Evoco ainda outro caso, que li recentemente no livro da Nieves Soria Dafunchio, Confines de las psicoses (2008). Trata-se de uma jovem que desencadeia aos 19 anos, no momento em que seu pai e sua mãe sofrem quedas e fraturas, um após o outro. Eme, como a chamaremos, cai, como seus pais, e passa por uma internação psiquiátrica, iniciando aí, uma depressão e anorexia radical. Sete anos depois, ela será internada por desnutrição e iniciará o tratamento psicanalítico. Conforme se revelará, para Eme, o alimento e a voz da mãe se sobrepõem, fazendo com que, quando ela come, não tem como não escutar a voz da mãe. Quando ela come, escuta a voz da mãe por dentro. Nieves isola a expressão “não tem como não”. Ela comenta que falta a Eme o “não” do Nome-do-Pai, que permitiria limitar a voz superegoica da mãe.
Mas o que me interessou nesse caso, para incluí-lo aqui, é que, para além das intervenções de sua analista, no sentido de deslocar essa sobreposição entre a voz superegoica e o alimento, um trabalho sobre o objeto voz será possibilitado pela escolha profissional de Eme.
Atuando junto a um comissariado de proteção de mulheres vítimas de violência familiar, ela produz petições, slogans e textos de divulgação que buscam dar voz aos que não têm voz. Ela se ocupa em dizer pelos que não podem ou não sabem dizer, apropriando-se de sua voz. O reconhecimento de seu trabalho pelos colegas permite a Eme tomar a palavra e ser escutada, no lugar de escutar a voz da mãe. Nesse tratamento, está colocada a possibilidade de que a nominação de Eme pelo trabalho faça suplência ao Nome-do-Pai e se constitua como um suporte para o sujeito.

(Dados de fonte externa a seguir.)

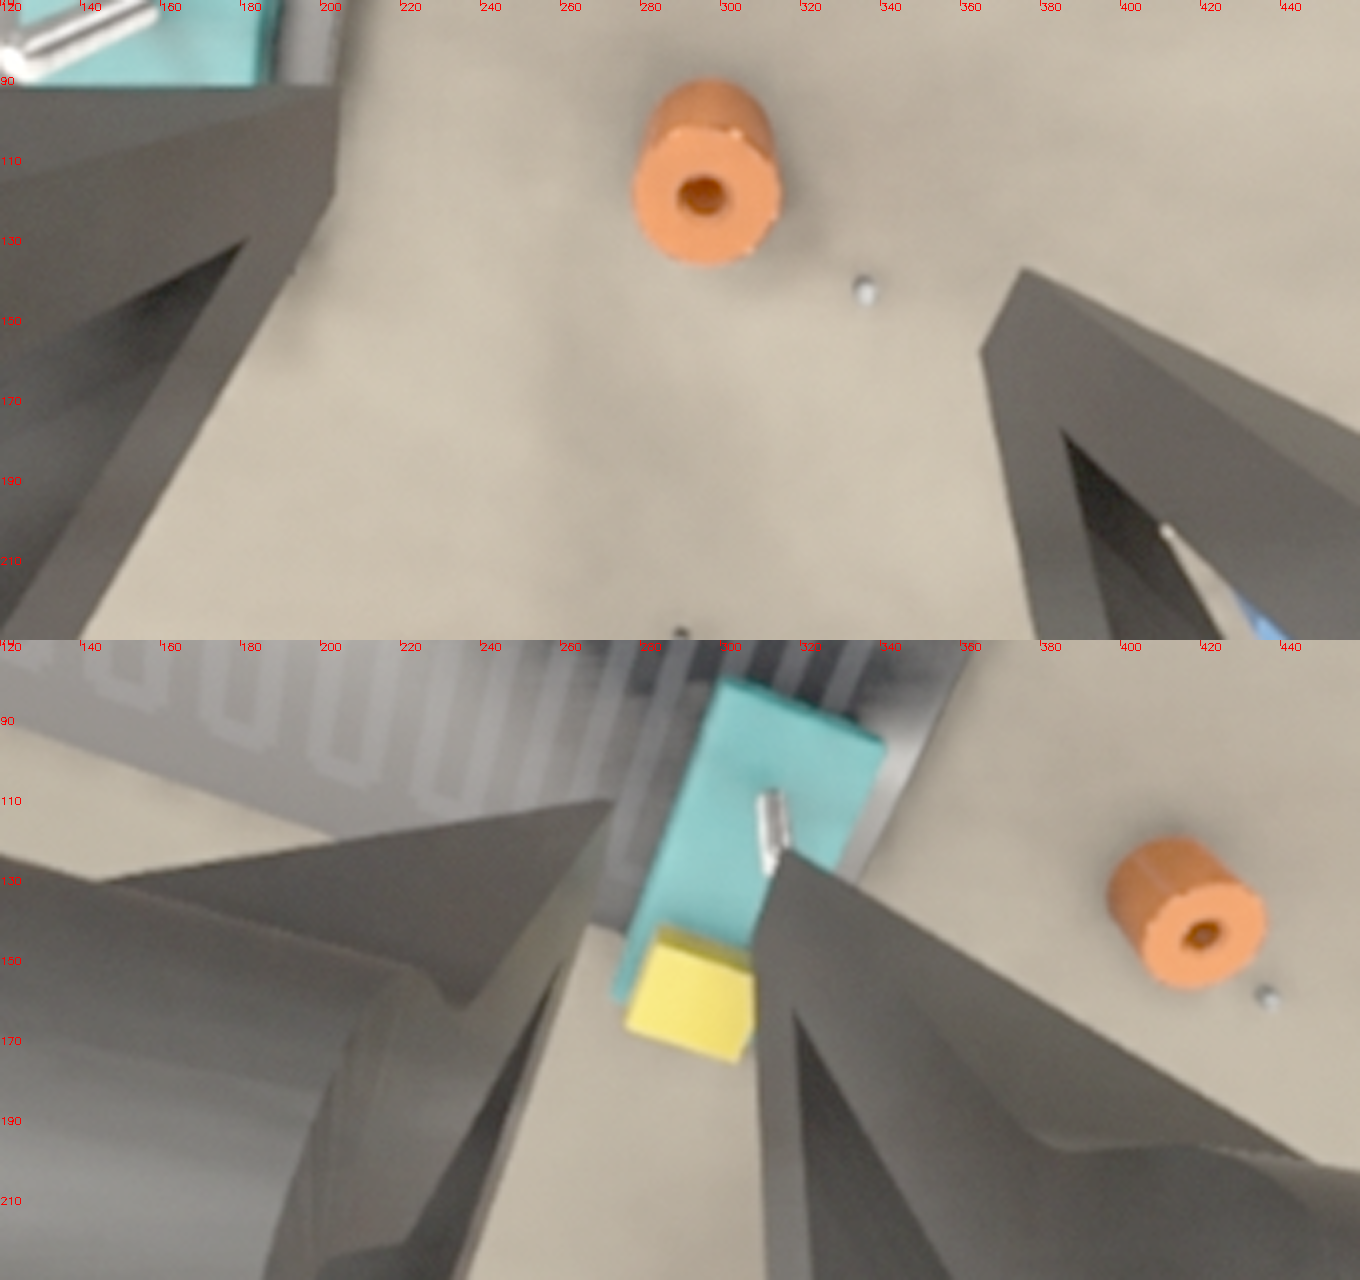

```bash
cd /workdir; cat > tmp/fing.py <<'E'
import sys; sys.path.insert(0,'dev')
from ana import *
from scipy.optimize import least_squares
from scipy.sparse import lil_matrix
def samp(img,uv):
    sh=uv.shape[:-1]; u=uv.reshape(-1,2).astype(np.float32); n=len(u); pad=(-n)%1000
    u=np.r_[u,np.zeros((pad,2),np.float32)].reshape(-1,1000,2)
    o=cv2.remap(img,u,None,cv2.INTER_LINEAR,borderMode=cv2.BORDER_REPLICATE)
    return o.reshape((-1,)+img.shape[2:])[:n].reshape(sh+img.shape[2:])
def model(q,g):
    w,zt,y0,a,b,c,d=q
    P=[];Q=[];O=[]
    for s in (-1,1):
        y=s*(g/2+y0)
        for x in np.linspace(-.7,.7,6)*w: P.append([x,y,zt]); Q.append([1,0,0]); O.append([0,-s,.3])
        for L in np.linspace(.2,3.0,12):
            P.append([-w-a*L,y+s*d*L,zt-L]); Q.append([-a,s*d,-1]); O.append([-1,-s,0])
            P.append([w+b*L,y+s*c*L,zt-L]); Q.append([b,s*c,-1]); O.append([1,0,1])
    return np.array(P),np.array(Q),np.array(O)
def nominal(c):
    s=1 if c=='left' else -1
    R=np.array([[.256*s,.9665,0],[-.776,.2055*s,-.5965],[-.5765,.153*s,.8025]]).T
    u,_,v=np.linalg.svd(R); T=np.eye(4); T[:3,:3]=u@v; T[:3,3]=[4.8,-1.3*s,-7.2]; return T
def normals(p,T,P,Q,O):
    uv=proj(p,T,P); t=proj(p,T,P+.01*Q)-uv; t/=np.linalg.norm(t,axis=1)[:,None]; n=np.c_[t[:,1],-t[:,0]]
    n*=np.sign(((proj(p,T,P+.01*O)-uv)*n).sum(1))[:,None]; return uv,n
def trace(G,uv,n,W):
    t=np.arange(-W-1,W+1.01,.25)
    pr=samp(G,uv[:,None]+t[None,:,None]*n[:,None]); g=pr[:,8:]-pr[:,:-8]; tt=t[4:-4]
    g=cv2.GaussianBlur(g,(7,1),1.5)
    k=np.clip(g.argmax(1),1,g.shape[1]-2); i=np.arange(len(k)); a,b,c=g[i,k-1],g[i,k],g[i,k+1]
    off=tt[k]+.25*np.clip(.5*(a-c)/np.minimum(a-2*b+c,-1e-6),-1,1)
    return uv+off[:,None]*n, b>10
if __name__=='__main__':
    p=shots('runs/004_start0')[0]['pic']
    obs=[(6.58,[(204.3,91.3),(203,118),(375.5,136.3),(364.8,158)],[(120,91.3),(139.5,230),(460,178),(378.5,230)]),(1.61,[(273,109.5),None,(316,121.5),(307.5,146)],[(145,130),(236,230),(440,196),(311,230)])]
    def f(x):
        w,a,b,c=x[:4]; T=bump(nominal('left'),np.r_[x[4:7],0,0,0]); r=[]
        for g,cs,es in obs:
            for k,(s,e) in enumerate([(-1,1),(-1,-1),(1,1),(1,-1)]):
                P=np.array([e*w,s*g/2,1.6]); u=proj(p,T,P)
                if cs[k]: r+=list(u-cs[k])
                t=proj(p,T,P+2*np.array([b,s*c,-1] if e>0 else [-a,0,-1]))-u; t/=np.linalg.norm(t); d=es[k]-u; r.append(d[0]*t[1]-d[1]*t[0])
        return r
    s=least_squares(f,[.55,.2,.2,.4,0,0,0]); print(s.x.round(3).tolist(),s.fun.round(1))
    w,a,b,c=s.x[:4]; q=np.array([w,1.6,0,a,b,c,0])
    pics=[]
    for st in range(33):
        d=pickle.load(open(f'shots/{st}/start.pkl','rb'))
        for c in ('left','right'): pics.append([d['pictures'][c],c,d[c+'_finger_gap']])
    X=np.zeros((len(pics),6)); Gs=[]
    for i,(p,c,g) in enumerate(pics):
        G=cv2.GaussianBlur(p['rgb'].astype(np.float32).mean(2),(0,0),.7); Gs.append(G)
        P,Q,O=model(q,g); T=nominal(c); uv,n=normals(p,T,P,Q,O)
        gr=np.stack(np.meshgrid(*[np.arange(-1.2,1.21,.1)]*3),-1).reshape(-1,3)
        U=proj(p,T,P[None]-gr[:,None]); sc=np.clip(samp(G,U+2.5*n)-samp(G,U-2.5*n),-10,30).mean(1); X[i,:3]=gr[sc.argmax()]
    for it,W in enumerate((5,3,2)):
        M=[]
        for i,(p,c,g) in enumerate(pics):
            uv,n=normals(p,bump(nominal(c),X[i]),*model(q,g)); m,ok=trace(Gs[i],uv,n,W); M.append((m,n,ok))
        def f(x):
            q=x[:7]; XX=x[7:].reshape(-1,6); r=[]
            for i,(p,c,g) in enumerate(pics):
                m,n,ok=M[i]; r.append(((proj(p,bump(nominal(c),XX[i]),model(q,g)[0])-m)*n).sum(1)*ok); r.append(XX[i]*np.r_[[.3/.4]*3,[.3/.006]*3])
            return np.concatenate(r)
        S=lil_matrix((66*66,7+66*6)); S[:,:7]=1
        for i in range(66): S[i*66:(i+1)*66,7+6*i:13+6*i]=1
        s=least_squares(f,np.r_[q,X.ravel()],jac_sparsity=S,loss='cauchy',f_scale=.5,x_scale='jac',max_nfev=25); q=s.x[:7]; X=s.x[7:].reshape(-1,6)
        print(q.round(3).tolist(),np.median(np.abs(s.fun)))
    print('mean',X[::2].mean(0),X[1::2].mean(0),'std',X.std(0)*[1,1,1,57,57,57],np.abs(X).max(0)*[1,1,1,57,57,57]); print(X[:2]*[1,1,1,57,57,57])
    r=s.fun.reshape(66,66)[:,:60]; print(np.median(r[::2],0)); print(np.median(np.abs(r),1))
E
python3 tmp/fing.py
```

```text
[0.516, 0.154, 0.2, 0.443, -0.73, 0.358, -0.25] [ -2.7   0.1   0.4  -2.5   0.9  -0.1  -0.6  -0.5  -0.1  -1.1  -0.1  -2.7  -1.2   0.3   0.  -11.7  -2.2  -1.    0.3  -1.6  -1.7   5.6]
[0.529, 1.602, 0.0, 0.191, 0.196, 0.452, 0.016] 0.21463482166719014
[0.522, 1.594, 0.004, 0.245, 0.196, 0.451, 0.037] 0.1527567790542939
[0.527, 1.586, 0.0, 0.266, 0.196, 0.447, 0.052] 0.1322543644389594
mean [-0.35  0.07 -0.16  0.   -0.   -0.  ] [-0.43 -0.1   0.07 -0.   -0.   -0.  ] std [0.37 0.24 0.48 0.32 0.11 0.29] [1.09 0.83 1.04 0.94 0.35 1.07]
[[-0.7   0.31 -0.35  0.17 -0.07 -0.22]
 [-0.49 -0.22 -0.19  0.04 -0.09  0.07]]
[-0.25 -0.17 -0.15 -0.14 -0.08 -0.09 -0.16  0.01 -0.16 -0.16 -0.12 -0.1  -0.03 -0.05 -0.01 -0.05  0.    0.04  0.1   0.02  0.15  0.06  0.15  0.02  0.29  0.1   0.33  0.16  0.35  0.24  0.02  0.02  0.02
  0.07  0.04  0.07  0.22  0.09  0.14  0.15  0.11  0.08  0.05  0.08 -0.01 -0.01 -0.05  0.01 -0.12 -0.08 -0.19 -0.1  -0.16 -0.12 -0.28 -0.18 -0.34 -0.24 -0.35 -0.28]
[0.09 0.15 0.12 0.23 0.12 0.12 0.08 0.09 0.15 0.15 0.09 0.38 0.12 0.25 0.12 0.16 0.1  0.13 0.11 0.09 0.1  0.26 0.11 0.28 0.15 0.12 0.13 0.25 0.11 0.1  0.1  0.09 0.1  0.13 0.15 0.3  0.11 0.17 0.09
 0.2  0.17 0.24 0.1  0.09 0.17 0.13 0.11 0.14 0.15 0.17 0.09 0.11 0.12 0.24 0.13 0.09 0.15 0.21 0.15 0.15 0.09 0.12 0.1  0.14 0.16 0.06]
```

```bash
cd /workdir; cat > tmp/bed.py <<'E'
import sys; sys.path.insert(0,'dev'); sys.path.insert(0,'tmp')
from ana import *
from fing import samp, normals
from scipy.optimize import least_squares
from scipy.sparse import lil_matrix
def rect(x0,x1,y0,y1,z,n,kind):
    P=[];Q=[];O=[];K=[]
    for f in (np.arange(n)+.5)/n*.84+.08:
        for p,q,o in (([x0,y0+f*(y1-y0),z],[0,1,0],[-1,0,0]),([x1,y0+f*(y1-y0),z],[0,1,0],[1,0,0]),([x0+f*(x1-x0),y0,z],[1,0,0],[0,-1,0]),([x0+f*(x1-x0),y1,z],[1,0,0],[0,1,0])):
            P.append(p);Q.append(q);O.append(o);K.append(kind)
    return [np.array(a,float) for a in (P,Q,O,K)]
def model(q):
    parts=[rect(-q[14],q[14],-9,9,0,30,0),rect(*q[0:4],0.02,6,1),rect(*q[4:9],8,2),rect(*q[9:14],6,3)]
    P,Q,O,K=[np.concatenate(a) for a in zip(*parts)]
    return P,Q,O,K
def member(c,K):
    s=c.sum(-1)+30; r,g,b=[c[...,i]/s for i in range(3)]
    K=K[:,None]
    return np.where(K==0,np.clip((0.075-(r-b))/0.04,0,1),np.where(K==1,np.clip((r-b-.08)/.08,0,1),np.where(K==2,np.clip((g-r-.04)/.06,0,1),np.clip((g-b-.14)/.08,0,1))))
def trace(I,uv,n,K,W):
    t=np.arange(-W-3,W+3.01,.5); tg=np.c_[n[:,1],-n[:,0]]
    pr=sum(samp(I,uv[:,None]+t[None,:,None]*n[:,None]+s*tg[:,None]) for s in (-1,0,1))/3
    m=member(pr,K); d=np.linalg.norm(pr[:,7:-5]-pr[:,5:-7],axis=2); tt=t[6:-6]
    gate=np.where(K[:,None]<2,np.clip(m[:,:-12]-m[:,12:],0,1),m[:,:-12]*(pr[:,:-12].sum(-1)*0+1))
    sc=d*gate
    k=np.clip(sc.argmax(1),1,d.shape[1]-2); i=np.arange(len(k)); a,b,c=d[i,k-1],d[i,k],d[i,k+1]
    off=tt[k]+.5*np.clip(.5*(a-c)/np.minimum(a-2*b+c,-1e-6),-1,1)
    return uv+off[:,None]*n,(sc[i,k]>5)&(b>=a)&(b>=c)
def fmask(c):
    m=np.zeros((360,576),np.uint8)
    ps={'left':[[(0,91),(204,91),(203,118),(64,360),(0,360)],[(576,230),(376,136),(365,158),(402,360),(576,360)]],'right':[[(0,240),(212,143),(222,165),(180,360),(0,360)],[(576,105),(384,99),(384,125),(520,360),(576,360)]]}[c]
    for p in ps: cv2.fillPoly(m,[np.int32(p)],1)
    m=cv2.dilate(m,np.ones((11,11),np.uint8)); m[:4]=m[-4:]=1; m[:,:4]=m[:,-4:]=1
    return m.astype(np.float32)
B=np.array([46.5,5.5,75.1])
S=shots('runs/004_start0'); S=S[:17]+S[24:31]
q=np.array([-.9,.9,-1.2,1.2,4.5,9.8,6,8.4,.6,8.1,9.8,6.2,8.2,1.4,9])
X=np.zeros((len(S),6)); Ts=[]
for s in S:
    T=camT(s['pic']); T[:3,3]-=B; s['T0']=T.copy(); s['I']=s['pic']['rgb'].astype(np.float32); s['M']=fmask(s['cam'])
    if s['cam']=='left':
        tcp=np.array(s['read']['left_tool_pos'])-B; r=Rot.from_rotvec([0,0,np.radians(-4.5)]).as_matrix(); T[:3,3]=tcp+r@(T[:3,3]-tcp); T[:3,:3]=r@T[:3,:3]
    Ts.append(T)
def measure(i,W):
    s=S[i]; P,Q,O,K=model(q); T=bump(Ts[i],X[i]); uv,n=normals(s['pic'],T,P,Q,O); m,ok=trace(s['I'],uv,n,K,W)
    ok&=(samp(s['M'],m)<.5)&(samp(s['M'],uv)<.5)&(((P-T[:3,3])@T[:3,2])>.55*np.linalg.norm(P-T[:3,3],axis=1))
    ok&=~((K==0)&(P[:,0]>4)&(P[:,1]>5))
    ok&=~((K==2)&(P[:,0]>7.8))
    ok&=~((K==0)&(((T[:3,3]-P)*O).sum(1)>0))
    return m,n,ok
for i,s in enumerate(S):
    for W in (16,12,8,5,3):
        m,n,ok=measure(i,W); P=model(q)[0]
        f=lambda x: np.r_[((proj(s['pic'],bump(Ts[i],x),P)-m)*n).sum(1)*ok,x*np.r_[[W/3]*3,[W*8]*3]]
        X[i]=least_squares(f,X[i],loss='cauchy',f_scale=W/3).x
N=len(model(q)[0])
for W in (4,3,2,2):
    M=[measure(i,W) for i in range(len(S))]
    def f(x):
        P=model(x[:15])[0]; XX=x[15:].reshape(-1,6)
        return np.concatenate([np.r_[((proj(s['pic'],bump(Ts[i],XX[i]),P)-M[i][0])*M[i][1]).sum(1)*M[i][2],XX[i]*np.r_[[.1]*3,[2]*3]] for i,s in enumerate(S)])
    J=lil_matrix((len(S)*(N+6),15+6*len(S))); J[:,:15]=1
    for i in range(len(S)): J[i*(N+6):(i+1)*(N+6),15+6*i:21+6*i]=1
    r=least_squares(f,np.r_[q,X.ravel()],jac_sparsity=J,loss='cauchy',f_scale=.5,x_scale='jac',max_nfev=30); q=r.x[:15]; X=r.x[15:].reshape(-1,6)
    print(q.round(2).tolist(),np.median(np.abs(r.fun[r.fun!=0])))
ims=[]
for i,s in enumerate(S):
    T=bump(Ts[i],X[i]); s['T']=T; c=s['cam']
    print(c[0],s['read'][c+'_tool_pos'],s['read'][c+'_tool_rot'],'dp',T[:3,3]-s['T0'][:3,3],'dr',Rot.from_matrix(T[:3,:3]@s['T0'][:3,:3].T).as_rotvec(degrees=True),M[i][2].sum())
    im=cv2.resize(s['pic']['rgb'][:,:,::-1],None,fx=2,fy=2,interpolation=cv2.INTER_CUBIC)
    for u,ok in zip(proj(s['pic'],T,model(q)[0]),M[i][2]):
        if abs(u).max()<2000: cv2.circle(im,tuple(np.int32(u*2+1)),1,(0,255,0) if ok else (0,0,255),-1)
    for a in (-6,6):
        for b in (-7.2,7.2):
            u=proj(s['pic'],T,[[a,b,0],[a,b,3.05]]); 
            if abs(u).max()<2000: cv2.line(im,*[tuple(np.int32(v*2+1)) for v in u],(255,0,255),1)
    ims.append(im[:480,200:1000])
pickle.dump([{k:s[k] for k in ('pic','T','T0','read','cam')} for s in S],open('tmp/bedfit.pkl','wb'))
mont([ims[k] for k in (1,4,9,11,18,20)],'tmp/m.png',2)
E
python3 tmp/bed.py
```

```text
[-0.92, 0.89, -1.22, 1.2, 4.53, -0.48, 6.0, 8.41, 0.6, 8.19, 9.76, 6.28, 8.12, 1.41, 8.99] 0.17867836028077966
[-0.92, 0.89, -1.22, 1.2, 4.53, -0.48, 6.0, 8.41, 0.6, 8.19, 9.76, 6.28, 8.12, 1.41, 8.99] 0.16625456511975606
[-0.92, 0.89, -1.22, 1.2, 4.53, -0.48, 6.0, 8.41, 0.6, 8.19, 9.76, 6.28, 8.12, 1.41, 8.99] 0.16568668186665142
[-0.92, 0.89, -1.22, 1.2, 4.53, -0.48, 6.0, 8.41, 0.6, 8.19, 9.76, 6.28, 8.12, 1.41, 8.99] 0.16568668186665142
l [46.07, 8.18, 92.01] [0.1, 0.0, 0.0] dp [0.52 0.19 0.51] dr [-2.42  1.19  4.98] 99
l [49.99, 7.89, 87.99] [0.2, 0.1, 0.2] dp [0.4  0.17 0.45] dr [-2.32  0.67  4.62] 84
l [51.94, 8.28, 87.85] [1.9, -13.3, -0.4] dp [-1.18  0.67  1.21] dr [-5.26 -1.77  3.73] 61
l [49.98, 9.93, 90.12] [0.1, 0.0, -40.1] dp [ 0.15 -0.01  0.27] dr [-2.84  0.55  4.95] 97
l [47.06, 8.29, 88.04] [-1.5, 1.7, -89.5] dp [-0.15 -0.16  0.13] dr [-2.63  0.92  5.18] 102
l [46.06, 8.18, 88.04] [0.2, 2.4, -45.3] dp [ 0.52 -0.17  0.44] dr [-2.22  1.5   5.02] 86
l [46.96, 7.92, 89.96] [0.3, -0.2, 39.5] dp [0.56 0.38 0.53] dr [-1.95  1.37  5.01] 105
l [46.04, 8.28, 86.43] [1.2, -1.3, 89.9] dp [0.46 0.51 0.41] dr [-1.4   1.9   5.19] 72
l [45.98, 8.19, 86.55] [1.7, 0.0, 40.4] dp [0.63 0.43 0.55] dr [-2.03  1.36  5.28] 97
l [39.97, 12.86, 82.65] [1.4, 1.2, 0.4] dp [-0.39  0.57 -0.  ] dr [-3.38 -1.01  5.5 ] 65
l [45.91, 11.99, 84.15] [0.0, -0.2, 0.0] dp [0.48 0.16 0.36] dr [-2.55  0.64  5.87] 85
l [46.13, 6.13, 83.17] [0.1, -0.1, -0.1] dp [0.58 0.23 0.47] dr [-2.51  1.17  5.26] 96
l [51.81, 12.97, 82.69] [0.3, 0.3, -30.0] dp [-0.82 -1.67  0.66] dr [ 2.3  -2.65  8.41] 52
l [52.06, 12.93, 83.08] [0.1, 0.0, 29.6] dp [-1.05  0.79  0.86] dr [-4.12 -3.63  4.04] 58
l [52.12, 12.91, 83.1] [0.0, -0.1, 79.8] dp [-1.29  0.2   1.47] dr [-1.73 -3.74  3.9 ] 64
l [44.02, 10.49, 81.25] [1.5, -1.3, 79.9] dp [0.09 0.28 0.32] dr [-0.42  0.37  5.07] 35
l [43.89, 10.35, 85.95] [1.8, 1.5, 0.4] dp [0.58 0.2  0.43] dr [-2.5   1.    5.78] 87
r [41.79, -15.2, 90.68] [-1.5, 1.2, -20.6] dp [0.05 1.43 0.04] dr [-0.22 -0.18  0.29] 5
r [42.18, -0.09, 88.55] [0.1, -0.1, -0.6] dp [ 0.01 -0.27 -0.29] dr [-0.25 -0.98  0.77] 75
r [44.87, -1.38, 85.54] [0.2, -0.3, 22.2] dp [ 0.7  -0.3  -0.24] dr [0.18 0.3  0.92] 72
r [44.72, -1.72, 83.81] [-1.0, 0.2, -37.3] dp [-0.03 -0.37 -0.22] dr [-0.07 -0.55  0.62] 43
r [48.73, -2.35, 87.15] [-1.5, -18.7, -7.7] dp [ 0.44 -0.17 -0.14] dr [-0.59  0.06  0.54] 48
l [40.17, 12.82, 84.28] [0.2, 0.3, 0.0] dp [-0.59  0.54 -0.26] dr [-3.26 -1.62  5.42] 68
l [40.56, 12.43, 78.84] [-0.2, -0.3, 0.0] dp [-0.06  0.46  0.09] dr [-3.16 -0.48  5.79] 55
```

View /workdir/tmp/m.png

Depois de afirmar a importância do trabalho como forma de inscrição dos sujeitos no Outro e como um campo de soluções para as inclinações do gozo, indo até à suplência do Nome-do-pai, gostaria também de dizer que ele é um contexto fecundo para as interpretações delirantes na paranoia. Facilmente um pedido ou uma observação de um chefe ou colega são interpretados como humilhação, perseguição ou avanço de caráter sexual. Alguns sujeitos conseguem inventar artifícios, por vezes discretos, como horários alternativos, que servem para limitar o gozo do Outro, experimentado como invasivo. São manobras que visam esvaziar a consistência do Outro e diferenciar o sujeito. Aqui, como na clínica com esses sujeitos, o que se viabiliza é o tratamento do Outro.